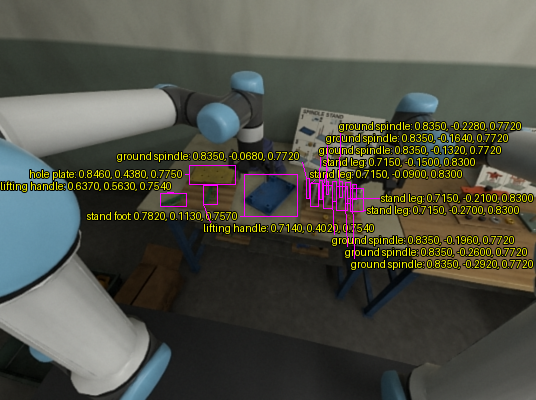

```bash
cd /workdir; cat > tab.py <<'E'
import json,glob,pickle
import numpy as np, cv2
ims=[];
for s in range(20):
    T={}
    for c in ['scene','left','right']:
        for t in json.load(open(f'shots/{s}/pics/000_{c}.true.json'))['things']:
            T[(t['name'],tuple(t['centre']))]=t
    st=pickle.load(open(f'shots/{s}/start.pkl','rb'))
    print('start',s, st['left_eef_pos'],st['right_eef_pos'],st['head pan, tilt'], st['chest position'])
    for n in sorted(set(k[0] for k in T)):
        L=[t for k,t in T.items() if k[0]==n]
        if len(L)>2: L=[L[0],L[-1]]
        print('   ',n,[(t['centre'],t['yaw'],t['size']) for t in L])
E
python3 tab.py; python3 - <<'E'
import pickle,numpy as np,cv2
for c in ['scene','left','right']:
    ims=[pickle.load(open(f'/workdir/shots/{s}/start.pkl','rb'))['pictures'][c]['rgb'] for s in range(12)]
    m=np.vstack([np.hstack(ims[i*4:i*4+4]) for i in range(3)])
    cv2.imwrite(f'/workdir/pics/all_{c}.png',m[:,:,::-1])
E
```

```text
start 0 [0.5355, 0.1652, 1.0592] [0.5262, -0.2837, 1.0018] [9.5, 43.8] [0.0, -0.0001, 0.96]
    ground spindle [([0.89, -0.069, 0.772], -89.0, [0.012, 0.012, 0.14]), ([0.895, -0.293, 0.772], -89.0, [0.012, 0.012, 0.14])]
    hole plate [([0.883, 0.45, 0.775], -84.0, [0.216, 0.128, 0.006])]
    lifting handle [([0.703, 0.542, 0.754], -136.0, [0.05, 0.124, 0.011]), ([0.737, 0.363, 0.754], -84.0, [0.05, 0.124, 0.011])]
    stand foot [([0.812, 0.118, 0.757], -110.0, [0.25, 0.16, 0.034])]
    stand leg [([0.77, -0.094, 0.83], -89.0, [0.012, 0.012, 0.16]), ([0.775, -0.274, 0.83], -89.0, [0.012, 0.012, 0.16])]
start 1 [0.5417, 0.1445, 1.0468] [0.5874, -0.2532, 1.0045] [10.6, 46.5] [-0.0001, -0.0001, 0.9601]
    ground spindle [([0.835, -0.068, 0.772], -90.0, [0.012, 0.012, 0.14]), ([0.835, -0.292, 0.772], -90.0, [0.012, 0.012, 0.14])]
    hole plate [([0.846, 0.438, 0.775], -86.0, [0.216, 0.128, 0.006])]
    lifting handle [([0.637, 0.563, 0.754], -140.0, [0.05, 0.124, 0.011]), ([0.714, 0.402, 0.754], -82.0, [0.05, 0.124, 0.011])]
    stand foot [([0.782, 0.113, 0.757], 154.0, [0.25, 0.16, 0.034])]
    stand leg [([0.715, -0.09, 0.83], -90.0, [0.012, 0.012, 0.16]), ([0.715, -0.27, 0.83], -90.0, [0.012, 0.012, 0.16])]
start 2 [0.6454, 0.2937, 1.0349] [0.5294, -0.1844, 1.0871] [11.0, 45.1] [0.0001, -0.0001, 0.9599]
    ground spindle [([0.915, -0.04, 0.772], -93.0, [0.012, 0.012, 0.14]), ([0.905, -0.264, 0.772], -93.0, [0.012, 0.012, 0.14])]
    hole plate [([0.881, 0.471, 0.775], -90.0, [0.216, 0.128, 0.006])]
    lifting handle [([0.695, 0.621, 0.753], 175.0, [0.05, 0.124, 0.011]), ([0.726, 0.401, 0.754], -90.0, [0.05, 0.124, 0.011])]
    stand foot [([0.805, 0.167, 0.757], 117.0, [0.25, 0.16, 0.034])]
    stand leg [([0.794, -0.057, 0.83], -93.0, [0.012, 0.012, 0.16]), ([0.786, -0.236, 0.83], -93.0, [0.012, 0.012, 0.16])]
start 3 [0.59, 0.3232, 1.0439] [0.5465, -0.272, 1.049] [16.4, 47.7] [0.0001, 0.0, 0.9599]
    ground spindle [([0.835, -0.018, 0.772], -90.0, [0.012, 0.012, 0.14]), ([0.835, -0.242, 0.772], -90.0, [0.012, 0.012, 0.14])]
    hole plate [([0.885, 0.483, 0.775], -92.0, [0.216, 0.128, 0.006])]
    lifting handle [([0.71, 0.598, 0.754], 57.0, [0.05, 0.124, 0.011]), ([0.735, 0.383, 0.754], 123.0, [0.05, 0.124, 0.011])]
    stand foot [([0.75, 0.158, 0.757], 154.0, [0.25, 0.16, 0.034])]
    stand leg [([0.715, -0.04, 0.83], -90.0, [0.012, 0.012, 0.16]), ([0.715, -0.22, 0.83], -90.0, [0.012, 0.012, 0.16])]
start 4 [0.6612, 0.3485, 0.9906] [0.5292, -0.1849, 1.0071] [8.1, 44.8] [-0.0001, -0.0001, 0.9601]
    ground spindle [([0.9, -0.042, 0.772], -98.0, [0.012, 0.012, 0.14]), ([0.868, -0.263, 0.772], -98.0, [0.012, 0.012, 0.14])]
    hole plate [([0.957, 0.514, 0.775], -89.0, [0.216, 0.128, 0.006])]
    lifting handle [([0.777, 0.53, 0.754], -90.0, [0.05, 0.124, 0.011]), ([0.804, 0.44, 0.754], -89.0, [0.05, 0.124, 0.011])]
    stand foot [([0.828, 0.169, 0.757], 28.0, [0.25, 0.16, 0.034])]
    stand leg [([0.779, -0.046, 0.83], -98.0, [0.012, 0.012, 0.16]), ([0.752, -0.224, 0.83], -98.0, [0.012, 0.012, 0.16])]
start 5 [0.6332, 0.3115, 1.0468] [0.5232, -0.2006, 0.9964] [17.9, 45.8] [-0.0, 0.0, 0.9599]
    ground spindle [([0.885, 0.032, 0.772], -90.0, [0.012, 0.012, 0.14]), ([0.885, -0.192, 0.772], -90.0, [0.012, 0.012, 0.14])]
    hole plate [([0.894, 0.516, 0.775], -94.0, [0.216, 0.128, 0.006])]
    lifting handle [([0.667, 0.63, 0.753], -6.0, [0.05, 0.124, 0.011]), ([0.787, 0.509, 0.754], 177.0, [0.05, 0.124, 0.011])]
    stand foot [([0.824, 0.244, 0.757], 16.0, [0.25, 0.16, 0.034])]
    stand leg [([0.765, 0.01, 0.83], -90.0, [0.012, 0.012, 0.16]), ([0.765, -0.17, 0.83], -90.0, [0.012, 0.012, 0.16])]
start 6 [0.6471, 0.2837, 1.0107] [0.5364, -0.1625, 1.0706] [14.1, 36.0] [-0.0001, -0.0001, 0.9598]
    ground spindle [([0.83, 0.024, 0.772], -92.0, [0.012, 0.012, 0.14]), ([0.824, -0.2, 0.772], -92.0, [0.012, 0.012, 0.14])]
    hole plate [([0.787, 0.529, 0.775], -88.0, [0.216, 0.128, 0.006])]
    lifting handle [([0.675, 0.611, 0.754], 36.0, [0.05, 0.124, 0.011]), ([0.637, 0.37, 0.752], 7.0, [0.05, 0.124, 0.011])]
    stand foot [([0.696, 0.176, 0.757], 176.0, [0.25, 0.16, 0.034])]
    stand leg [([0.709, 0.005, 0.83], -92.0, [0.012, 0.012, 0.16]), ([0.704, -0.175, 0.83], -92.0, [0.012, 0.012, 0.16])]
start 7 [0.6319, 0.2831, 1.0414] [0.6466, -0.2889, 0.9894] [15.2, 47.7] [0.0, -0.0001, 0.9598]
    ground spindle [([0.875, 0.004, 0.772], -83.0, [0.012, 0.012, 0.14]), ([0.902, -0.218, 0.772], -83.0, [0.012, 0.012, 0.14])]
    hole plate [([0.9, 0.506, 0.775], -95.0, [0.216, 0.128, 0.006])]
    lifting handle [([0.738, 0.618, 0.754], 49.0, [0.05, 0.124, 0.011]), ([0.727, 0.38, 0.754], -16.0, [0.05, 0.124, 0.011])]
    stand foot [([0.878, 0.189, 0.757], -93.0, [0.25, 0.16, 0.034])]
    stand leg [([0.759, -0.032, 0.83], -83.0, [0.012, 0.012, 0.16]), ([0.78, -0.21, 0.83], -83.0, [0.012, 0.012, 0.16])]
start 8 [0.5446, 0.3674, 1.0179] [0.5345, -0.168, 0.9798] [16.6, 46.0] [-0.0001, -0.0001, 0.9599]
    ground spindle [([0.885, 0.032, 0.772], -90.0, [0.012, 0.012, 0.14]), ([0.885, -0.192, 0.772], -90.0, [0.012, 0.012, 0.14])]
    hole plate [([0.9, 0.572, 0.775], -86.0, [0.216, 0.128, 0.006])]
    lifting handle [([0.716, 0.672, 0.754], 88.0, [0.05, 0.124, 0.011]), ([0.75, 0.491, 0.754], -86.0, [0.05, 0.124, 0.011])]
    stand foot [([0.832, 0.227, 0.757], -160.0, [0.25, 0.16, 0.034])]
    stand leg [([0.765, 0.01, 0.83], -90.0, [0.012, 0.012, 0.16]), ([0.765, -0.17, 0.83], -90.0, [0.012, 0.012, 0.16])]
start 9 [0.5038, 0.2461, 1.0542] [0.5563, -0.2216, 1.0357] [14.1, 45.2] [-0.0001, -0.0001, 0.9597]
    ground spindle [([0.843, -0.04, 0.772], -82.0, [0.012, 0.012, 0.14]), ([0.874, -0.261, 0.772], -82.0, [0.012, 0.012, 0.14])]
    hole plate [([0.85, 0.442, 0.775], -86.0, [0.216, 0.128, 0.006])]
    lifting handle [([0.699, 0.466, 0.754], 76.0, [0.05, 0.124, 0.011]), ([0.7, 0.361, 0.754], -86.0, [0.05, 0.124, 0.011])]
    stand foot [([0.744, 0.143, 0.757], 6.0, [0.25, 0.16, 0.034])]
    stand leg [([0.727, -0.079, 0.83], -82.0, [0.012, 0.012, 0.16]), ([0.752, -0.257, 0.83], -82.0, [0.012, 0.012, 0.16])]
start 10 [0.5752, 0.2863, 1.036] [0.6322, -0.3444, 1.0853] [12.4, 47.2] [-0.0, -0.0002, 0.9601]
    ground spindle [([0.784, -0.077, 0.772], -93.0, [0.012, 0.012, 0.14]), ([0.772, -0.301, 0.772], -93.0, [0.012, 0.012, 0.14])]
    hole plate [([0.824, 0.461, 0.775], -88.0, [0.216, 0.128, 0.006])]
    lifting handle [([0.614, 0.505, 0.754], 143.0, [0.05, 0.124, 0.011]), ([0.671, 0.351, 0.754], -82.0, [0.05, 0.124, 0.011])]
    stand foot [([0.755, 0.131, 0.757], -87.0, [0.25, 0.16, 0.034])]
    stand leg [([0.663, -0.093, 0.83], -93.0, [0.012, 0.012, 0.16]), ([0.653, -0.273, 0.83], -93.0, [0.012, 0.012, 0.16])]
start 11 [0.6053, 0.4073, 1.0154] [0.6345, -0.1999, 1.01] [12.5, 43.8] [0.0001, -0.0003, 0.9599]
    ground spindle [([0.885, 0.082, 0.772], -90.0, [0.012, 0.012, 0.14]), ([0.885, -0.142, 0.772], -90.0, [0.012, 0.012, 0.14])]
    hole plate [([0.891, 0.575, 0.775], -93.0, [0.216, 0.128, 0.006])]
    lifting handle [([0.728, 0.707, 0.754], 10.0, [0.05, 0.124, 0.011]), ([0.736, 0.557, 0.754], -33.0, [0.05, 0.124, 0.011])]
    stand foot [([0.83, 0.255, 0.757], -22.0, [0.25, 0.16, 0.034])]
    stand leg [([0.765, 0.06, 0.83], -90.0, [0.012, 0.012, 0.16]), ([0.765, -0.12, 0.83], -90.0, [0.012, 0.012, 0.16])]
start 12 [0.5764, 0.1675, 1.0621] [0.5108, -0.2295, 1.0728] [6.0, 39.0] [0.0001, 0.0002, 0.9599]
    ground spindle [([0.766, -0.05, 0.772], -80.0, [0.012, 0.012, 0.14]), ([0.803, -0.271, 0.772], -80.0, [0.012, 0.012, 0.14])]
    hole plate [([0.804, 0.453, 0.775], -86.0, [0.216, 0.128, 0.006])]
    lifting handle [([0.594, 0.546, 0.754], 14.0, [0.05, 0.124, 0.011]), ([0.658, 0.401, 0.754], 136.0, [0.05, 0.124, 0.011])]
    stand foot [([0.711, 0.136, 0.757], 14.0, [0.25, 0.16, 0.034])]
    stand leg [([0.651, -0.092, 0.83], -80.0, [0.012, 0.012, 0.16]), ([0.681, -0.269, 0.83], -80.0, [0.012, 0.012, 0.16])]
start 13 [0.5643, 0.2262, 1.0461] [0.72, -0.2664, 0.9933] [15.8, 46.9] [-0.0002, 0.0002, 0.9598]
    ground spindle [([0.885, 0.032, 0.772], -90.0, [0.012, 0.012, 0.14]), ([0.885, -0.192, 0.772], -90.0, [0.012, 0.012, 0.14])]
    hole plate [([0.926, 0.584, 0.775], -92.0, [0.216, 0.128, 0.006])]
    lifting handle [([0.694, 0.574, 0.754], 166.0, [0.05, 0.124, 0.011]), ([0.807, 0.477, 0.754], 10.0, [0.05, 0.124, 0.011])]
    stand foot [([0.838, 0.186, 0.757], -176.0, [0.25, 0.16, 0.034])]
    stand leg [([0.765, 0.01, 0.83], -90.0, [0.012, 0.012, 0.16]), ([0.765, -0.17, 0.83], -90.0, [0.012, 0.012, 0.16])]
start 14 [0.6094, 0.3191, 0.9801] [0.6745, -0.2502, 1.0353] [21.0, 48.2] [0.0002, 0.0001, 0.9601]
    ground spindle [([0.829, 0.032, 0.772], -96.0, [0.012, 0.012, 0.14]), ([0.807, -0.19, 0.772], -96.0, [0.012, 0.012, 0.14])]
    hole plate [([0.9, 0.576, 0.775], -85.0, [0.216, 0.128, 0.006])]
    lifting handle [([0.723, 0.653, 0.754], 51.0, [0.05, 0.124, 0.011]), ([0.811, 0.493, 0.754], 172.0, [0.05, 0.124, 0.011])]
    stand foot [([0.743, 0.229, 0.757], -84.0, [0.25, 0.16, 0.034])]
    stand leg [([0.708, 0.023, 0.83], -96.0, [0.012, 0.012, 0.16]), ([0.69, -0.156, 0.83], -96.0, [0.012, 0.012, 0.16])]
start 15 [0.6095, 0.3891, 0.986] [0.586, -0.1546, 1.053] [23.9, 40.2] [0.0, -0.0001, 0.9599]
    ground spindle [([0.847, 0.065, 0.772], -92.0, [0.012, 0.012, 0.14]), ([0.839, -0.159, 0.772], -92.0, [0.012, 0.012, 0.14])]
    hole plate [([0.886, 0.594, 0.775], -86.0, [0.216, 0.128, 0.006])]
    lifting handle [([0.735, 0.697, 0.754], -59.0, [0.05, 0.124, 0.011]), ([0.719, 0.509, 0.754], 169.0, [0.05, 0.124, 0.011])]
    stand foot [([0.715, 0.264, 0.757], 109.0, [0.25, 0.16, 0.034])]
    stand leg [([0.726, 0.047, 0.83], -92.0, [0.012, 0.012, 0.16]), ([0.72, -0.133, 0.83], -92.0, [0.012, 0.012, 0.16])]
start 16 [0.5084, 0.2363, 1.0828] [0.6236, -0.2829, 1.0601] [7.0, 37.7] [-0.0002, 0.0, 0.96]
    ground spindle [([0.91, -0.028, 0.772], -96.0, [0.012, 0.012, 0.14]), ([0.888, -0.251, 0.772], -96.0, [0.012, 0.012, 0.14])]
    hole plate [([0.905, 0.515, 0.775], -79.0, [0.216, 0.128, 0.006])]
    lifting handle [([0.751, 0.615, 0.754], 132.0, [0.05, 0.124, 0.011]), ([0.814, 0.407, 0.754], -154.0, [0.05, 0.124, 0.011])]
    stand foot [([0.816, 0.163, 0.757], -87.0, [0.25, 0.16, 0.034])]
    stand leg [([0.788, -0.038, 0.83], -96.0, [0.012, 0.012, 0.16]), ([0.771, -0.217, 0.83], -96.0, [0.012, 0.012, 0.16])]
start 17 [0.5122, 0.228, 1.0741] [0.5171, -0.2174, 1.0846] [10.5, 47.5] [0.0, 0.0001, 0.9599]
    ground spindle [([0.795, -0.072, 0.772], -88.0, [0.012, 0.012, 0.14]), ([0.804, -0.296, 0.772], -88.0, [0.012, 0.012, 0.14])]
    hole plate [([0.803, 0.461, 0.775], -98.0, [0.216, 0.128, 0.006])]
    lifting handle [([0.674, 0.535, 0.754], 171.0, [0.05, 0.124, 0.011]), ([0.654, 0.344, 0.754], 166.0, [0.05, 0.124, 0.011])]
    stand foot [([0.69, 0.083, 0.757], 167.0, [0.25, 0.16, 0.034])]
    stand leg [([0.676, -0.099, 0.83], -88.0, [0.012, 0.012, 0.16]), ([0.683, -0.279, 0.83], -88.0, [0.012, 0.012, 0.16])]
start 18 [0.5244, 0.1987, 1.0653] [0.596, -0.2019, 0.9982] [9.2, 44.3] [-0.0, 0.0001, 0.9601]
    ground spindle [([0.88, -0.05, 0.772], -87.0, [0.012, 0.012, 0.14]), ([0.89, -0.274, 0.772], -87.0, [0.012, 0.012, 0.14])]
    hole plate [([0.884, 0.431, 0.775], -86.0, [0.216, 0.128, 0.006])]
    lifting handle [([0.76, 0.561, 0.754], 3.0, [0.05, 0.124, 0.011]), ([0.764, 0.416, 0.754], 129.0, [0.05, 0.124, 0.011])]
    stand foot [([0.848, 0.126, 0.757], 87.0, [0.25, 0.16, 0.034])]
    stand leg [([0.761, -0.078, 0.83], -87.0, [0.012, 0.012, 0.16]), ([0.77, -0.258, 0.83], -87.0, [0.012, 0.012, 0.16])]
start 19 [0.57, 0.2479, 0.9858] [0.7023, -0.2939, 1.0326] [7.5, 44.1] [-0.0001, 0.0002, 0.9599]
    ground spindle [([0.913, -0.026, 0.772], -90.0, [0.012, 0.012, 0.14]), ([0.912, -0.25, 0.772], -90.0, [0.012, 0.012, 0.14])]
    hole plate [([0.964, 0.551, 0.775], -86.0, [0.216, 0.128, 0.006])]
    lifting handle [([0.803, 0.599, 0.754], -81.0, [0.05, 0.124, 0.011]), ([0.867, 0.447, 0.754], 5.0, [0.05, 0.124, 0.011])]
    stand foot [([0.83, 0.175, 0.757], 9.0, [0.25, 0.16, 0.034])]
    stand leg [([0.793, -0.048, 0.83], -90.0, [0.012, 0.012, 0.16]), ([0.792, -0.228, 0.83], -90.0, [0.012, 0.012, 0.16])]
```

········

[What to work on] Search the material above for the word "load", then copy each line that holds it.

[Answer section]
        for t in json.load(open(f'shots/{s}/pics/000_{c}.true.json'))['things']:
    st=pickle.load(open(f'shots/{s}/start.pkl','rb'))
    ims=[pickle.load(open(f'/workdir/shots/{s}/start.pkl','rb'))['pictures'][c]['rgb'] for s in range(12)]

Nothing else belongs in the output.